Weigeringen tot het verlenen van wederzijdse rechtshulp worden met redenen omkleed.
17.
Wederzijdse rechtshulp kan door de aangezochte Partij worden uitgesteld op grond van het feit dat deze een lopend onderzoek, een lopende vervolging of een lopende procedure doorkruist. In dit geval pleegt de aangezochte Partij overleg met de verzoekende Partij om te bepalen of de rechtshulp nog kan worden verleend onder de voorwaarden die de aangezochte Partij nodig acht.
18.
Een getuige, deskundige of andere persoon die zich bereid verklaart te getuigen in een proces of te helpen bij een onderzoek, vervolging of gerechtelijke procedure op het grondgebied van de verzoekende Partij, wordt niet vervolgd, in hechtenis genomen, gestraft of onderworpen aan andere beperkingen van zijn persoonlijke vrijheid op dat grondgebied vanwege handelingen, nalatigheden of veroordelingen voorafgaande aan zijn vertrek van het grondgebied van de aangezochte Partij.
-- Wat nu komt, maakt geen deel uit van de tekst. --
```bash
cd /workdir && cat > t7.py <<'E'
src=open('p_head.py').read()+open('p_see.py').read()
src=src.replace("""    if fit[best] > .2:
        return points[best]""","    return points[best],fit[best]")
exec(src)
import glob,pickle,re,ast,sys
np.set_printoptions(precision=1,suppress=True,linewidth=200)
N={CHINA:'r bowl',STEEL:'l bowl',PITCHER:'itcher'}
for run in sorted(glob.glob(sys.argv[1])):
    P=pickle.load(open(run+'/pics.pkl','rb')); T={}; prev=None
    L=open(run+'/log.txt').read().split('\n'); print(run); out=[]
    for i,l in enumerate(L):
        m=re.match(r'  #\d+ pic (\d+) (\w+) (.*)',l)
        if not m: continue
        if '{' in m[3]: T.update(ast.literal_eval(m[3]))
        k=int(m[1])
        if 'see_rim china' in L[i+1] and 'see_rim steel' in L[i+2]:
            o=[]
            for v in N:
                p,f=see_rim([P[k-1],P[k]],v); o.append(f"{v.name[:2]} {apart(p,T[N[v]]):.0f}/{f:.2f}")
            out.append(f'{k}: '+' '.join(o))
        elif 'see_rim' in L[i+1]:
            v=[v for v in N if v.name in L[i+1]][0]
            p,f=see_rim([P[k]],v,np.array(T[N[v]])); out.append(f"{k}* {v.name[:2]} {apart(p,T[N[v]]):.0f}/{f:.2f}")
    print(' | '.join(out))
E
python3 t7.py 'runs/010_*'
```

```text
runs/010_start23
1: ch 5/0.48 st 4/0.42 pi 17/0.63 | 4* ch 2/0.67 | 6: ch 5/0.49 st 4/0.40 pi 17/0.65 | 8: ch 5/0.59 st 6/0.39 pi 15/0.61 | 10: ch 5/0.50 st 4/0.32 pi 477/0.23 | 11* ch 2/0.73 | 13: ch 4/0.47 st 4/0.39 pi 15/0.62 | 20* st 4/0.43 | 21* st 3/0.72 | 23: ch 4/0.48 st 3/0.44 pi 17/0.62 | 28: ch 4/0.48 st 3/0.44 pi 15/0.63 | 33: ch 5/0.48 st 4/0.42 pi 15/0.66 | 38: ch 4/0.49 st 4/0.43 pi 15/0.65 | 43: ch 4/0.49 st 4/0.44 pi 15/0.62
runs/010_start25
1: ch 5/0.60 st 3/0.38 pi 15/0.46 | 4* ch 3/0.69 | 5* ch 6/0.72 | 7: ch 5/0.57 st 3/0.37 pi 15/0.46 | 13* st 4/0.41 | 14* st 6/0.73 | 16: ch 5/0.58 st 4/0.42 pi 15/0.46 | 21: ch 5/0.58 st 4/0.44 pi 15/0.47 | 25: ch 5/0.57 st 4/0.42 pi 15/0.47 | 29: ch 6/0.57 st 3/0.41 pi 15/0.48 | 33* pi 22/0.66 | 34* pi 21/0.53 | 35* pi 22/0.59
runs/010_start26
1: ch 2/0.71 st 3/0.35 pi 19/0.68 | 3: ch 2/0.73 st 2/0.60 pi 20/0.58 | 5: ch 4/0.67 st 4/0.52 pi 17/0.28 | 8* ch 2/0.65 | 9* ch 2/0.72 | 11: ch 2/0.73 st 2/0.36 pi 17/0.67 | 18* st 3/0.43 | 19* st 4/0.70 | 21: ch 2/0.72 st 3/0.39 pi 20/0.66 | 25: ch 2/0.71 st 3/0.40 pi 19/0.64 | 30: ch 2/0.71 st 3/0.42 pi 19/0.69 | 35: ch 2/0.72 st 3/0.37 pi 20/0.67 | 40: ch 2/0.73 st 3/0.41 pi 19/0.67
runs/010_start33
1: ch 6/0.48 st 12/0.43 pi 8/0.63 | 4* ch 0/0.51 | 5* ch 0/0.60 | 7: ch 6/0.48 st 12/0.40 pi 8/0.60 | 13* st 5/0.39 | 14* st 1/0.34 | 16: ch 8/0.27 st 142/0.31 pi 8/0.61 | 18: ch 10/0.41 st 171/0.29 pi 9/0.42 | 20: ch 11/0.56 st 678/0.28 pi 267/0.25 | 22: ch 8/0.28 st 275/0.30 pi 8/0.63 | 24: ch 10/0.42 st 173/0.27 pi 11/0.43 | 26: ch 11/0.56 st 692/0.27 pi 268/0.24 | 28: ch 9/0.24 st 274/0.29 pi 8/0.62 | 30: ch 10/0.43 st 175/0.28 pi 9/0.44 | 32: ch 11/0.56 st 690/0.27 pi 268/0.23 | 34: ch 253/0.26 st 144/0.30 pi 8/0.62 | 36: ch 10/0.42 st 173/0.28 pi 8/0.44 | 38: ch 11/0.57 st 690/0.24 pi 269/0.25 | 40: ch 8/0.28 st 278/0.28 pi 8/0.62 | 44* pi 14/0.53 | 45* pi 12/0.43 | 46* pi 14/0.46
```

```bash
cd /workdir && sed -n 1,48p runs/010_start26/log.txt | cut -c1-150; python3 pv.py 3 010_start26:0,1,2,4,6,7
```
Deze vrijgeleide houdt op wanneer de getuige, deskundige of andere persoon gedurende een tijdvak van vijftien achtereenvolgende dagen, of gedurende een door de Partijen overeengekomen tijdvak, vanaf de datum waarop hem officieel is meegedeeld dat zijn aanwezigheid door de rechterlijke autoriteiten niet langer is vereist, de mogelijkheid heeft gehad te vertrekken, maar desondanks vrijwillig op het grondgebied is gebleven, of het heeft verlaten en uit eigen vrije wil is teruggekeerd.
19.
De gewone kosten van uitvoering van een verzoek komen ten laste van de aangezochte Partij, tenzij door de betrokken Partijen anders is overeengekomen. Indien aanzienlijke of buitengewone onkosten worden of zullen moeten worden gemaakt om aan het verzoek te voldoen, plegen de Partijen overleg om de voorwaarden te bepalen waarop het verzoek wordt uitgevoerd alsmede de wijze waarop de kosten zullen worden gedragen.
20.
De Partijen overwegen, indien noodzakelijk, de mogelijkheid bilaterale of multilaterale overeenkomsten te sluiten of regelingen te treffen die de doeleinden van de bepalingen in dit artikel dienen, aan deze bepalingen praktische uitvoering geven of de werking ervan verbeteren.